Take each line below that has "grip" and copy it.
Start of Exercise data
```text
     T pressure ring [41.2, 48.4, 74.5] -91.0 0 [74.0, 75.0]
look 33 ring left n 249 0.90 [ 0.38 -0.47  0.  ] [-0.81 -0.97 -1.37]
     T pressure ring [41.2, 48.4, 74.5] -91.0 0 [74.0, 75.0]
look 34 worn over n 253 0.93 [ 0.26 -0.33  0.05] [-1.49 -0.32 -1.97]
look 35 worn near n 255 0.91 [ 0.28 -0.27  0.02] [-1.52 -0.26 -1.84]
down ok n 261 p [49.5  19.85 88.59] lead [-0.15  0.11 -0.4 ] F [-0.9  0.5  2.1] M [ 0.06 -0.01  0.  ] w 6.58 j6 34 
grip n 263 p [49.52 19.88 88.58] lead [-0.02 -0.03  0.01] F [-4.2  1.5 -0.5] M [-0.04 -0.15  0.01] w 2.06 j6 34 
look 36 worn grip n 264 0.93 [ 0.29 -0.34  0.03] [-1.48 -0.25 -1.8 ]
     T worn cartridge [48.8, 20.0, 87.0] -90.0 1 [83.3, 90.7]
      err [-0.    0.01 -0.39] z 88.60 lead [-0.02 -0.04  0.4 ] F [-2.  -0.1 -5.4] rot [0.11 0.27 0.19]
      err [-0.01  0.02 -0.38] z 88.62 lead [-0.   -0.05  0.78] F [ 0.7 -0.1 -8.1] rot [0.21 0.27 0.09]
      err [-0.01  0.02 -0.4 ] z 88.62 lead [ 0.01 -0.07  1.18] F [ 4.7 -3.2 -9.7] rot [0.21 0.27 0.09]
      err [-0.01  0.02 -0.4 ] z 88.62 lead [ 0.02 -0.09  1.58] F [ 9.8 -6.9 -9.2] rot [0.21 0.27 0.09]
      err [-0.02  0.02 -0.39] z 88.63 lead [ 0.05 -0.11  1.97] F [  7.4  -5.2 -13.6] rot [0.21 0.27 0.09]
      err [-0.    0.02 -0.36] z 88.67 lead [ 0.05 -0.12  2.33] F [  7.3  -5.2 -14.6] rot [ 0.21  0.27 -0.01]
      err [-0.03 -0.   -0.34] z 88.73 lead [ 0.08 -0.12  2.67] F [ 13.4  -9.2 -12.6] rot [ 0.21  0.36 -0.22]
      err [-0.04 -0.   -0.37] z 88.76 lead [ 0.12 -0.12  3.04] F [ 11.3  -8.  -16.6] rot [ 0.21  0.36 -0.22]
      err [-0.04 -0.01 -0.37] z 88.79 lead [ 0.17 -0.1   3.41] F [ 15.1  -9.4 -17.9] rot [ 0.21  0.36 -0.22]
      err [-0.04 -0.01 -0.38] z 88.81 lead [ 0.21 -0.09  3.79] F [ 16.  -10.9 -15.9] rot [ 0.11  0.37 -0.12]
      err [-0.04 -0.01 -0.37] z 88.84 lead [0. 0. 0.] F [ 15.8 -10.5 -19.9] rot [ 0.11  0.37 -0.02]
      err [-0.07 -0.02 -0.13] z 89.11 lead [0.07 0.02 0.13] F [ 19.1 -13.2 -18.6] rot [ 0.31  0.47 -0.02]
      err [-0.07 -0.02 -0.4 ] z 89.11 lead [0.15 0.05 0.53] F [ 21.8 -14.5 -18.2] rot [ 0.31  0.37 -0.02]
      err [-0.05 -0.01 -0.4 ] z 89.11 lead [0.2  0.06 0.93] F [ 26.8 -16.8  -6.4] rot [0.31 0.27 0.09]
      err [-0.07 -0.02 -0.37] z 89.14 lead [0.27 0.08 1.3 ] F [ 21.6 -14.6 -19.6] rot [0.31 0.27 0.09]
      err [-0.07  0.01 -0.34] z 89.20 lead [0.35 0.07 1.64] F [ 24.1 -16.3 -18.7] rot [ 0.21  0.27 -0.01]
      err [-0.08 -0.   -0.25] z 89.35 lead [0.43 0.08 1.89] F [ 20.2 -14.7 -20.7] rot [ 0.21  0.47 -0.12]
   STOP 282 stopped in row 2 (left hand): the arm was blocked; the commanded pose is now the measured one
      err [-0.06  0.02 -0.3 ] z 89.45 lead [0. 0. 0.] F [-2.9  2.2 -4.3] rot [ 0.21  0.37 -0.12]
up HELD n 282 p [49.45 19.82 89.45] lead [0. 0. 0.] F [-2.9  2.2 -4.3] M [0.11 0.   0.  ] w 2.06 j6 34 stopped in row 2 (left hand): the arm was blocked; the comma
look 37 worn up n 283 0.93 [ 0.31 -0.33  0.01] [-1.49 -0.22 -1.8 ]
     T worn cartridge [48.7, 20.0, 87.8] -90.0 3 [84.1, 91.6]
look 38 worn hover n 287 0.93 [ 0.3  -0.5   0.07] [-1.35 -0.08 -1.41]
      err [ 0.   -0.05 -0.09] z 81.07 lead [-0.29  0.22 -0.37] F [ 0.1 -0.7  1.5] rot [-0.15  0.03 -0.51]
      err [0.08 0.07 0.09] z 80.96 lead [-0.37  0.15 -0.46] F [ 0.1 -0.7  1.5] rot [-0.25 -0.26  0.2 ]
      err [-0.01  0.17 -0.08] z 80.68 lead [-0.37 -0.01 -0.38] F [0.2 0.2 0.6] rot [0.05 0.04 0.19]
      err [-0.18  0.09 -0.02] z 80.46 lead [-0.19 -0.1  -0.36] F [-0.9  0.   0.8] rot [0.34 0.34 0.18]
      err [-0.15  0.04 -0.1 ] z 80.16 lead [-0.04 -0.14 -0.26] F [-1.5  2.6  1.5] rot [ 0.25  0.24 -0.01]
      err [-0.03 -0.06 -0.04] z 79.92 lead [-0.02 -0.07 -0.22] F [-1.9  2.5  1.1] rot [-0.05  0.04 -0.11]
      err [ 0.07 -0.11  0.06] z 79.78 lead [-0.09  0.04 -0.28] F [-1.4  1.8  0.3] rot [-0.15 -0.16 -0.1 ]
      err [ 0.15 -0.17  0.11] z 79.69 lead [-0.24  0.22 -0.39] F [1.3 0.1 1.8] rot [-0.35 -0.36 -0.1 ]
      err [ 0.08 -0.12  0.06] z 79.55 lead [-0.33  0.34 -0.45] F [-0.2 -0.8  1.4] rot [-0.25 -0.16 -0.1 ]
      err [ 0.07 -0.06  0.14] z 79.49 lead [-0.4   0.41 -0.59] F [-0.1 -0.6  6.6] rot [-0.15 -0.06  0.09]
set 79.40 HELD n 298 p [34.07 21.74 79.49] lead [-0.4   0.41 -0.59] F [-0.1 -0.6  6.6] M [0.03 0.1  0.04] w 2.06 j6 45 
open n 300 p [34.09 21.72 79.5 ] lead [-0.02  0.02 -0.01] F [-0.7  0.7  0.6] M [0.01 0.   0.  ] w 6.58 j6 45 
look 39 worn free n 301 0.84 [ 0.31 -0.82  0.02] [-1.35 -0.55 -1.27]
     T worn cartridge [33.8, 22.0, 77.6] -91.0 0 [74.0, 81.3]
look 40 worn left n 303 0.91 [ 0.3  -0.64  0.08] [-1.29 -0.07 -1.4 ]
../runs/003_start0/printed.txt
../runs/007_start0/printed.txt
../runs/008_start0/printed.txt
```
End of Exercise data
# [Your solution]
grip n 263 p [49.52 19.88 88.58] lead [-0.02 -0.03  0.01] F [-4.2  1.5 -0.5] M [-0.04 -0.15  0.01] w 2.06 j6 34 
look 36 worn grip n 264 0.93 [ 0.29 -0.34  0.03] [-1.48 -0.25 -1.8 ]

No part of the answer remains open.